After all, this isn’t really a critique of worship. Amos claims that God despises our festivals. He says God won’t even accept our gifts. But, it’s not these ritual actions that matter. It’s not what we do – the lighting the candles, the singing of hymns or giving offering. It’s how we do it. That’s what upsets Amos. That’s what has him on his soapbox. The ritual actions in the festivals and solemn assemblies are completely disconnected from the ways the people of Israel are living out their faith. They have not looked within themselves. They have not asked why they do the things they do.

Amos pushes right where it hurts. People of Israel, if you refuse to let justice roll from you, then fine. God will check out. God is not listening to the noise of your songs. God doesn’t like your melodies. God wants more. Somehow. God wants justice. Somehow, God wants justice to roll.

Somehow we must be Amos. Dr. King said it was the preachers that must be Amos, but it seems that they’re the worst. In the hot summer of 2005, I organized religious leaders with Local 100, the restaurant workers of Lower Manhattan. I attended their meetings. I listened to the stories of these workers. I whispered prayers and brushed away tears. And then, after meetings filled with stories and tears, I spoke with preachers of every faith. Let justice roll for these workers, I said.

Most of them told me it didn’t matter. Those workers were not members of their congregation. They didn’t even live in the neighborhood. The preachers couldn’t sign their support. Their congregation wouldn’t approve.

Somehow. Those preachers failed to be Amos. They led their services. They offered God their praise – but they ignored this plea from the restaurant workers. They failed to be in relationship with these people of God. So, like the people of Israel, their worship was noisy and broken for they failed to let justice roll.

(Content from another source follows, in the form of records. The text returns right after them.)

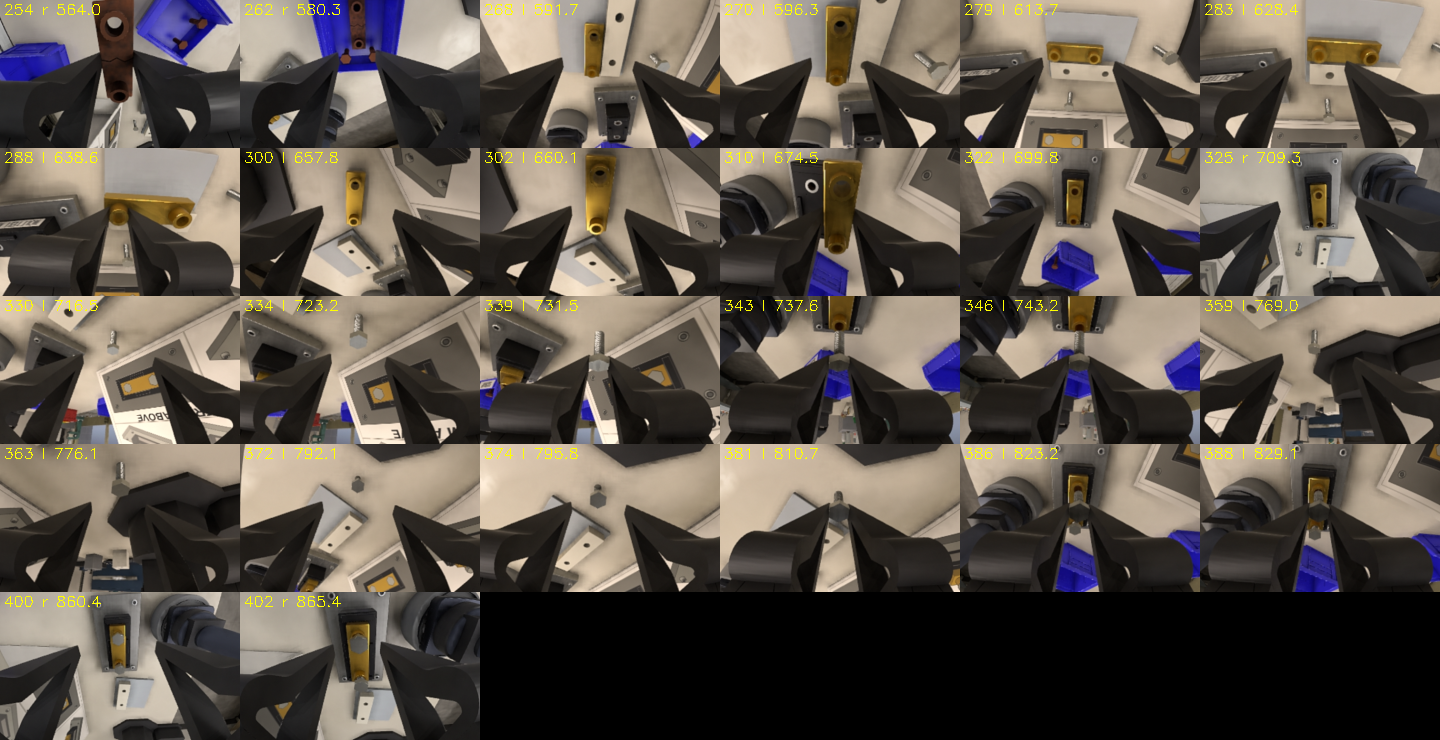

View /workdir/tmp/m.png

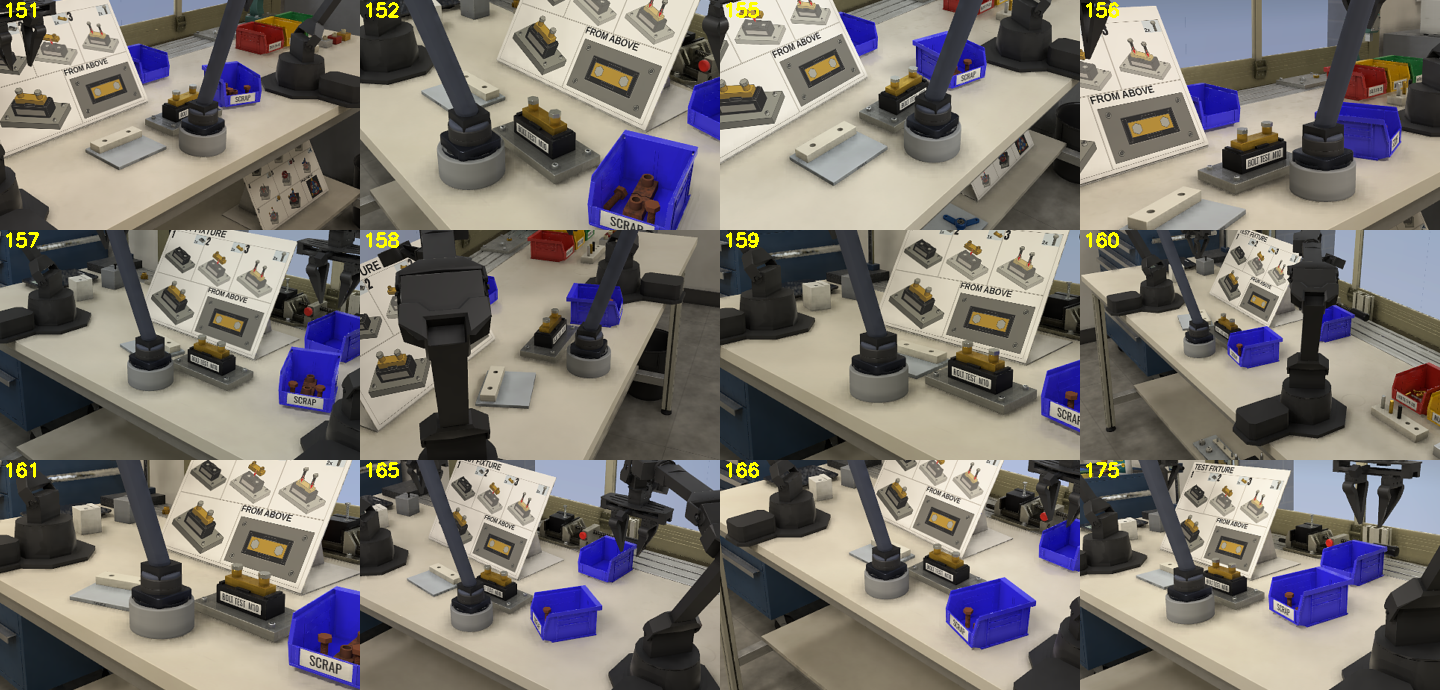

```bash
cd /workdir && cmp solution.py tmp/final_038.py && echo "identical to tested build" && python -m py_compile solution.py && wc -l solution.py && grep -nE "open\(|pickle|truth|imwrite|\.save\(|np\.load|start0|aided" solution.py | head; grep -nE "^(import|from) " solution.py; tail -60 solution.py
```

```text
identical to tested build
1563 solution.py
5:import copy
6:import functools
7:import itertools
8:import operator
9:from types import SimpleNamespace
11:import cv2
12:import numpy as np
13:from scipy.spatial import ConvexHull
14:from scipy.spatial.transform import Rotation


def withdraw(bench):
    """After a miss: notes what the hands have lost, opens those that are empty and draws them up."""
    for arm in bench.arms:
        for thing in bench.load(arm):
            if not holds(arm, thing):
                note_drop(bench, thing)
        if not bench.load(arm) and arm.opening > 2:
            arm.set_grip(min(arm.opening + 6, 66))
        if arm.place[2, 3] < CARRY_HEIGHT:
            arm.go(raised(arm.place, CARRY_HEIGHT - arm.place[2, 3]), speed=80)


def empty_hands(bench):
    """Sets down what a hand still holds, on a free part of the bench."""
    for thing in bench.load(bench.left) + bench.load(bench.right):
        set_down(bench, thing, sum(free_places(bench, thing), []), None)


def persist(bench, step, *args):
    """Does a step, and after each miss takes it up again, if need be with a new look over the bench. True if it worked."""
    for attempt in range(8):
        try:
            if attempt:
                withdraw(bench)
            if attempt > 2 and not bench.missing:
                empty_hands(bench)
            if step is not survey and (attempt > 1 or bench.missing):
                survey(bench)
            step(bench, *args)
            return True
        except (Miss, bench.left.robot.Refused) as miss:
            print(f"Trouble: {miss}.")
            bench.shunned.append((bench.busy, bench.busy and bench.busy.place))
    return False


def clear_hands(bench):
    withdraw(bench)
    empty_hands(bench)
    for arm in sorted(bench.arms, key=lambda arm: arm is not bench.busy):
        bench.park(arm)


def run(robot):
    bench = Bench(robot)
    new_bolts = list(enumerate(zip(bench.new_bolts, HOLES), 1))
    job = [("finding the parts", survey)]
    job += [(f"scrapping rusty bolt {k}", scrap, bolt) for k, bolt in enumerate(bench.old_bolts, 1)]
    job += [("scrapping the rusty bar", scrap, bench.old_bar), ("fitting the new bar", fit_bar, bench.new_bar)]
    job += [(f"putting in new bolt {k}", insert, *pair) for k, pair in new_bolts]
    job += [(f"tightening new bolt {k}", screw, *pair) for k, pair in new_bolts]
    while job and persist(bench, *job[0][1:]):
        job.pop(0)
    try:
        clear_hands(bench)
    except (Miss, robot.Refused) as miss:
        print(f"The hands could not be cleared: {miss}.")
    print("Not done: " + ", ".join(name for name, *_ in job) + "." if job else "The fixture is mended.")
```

After all, the kind of justice that Amos imagines is everflowing. It’s constant. It gushes forth. It bubbles up. It keeps on giving. It does not stop simply because those workers aren’t members of our congregation or don’t live in our neighborhood. The justice that Amos calls us toward looks outward to see those things that we’d really rather not see. Somehow. Somehow we must be Amos.

Jesus had a bit of Amos in him. He didn’t talk about rolling water or everflowing streams. He cut through that metaphor and spoke frankly. This is about people. It’s not about fairness or even doing the right thing. It’s simply about loving people. Now, I know. That’s not easy. Sometimes, it feels absolutely impossible.

When the writer Anne Lamott was having trouble loving a particular person, a particular person with a lot of power, it was the preacher that focused her on Jesus. It was the preacher that had a bit of Amos in her, when she spoke to Anne that Sunday morning: “You don’t have to love people’s political agenda,” the preacher said. “But you do have to love them, if you want to follow Jesus. [The preacher] said you could tell if people were following Jesus, instead of following people who follow Jesus, because they were feeding the poor, sharing their wealth, and trying to help everyone get medical insurance.”

Somehow. Justice must roll through each of us. It must be in our hands and in our hearts. It must be in the ways that we reveal our faith every day. It’s not just the preachers. It must not be just the preachers. We all must be Amos in every thing we do. Not just in our worship. Not just in our praise. But, also in how we look at our neighbor – the worker, the immigrant, the refugee, the elected official and even the television host – and love them.

The same questions that Amos asks the people of Israel must interrogate and exposes us. Why do you want this? We must wonder. Why does this seem like such a bright shiny option for you? We must ask. These shouldn’t be easy answers. They shouldn’t be what we expect. They should reveal our darkness, but we must persist. We will persist with these questions because the Day of Yahweh has not come – and the only way that justice might roll is in your loving hands. Justice will roll in you.